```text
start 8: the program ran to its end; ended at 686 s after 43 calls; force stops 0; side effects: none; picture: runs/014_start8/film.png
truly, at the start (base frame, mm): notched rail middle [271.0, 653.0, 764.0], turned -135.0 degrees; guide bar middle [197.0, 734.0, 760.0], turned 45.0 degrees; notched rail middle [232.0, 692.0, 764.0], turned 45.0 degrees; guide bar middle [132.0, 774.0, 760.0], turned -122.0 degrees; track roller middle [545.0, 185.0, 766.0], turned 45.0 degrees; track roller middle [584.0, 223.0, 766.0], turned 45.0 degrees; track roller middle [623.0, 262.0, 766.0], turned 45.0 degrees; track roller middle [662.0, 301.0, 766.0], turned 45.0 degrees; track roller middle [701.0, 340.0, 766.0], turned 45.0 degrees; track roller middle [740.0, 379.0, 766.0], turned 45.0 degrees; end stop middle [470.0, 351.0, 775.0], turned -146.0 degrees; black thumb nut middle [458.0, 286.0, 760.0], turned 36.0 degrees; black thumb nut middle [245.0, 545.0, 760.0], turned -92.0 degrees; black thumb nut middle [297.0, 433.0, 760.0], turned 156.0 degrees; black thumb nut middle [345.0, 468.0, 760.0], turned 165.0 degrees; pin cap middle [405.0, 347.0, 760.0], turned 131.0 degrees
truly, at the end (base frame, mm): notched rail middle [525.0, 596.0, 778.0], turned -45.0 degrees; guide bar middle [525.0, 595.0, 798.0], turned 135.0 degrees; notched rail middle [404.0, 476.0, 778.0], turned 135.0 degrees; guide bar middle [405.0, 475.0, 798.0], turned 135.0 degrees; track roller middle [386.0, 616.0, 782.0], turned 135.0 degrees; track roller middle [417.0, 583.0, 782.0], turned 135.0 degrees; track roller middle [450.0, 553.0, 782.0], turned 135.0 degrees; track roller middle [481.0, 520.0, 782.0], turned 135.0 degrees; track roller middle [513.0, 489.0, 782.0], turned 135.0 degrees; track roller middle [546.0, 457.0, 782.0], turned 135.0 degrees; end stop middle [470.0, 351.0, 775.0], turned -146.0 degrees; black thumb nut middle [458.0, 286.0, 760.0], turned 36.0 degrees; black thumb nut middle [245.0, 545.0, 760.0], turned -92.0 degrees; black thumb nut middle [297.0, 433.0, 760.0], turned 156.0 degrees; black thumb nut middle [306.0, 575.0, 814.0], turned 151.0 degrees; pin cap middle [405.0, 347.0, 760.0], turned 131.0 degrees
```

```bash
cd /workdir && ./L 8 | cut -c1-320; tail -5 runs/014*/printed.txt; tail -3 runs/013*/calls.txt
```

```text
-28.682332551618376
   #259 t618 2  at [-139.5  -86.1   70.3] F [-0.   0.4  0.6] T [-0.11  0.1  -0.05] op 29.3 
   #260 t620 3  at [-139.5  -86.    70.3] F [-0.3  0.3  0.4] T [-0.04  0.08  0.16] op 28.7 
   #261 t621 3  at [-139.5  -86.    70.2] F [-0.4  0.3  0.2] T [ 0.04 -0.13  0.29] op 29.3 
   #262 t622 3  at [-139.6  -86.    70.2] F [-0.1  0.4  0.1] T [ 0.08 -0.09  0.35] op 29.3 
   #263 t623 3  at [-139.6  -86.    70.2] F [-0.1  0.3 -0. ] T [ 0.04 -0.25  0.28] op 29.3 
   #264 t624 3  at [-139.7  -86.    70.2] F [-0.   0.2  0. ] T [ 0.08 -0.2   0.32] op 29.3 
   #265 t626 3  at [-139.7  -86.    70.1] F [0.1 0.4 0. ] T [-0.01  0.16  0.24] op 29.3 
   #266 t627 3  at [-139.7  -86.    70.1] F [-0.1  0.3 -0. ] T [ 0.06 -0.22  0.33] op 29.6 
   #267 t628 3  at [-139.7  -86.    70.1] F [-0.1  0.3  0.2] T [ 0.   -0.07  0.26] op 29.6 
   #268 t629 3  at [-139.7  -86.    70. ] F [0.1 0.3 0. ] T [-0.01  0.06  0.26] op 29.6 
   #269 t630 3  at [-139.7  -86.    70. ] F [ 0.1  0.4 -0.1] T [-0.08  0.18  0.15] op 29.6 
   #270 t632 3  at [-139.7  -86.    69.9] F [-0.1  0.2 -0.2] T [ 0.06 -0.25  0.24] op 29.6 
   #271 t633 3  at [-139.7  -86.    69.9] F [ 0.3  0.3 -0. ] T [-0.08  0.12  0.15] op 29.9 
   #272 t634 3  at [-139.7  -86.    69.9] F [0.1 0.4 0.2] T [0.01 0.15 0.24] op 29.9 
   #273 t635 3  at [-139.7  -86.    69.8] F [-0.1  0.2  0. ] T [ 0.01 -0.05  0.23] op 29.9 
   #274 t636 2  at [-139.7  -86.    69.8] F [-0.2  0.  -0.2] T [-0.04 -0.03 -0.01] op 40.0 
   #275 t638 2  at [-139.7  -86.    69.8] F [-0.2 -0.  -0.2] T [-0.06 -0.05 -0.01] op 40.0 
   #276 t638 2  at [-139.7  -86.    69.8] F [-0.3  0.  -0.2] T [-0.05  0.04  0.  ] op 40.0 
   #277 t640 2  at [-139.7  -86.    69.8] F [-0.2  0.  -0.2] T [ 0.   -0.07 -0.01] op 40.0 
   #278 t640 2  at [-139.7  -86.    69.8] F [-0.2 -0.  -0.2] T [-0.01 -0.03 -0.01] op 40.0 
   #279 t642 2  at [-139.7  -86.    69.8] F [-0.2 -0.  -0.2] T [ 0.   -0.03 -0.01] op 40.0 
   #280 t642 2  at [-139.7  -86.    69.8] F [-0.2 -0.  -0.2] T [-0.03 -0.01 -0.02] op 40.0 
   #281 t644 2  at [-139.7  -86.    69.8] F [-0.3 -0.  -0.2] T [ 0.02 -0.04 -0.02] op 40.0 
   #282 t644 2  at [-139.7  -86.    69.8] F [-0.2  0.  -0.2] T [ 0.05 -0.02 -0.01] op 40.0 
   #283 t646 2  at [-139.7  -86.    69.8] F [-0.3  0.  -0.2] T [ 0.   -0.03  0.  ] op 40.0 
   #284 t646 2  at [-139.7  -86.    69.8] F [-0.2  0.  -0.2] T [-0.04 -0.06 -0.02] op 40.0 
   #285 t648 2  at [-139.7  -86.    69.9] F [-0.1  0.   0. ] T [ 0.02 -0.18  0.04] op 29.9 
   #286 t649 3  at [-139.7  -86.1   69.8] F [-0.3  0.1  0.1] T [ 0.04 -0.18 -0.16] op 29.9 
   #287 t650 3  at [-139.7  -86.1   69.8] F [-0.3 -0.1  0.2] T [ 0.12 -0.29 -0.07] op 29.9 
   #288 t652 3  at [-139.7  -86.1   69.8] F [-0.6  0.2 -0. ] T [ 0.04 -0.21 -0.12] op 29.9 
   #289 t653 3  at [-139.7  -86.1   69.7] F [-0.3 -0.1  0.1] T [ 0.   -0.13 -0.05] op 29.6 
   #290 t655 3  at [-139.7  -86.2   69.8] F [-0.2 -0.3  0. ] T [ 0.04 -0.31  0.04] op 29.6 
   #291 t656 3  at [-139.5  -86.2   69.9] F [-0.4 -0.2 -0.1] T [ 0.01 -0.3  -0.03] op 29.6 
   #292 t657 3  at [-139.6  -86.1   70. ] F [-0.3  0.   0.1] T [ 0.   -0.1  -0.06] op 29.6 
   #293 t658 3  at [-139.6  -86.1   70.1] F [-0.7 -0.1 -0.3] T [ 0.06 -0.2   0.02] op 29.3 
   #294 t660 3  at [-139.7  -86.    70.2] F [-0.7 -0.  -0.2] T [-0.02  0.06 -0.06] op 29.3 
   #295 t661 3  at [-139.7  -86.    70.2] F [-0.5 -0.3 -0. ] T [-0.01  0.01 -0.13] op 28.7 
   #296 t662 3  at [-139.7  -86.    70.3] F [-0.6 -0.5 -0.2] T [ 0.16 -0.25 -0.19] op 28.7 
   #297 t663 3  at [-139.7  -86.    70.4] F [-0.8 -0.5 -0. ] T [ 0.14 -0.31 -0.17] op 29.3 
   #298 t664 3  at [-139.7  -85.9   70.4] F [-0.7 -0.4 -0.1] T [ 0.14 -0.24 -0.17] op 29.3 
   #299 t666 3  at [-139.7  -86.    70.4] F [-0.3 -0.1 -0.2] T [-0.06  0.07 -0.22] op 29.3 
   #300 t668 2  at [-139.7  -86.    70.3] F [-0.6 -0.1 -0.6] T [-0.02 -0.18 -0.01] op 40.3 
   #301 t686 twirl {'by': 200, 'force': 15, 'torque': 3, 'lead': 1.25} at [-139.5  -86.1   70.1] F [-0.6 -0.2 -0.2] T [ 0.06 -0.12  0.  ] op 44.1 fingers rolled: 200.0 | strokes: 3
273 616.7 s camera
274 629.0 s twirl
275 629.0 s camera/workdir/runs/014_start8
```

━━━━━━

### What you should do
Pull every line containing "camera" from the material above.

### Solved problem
273 616.7 s camera
275 629.0 s camera/workdir/runs/014_start8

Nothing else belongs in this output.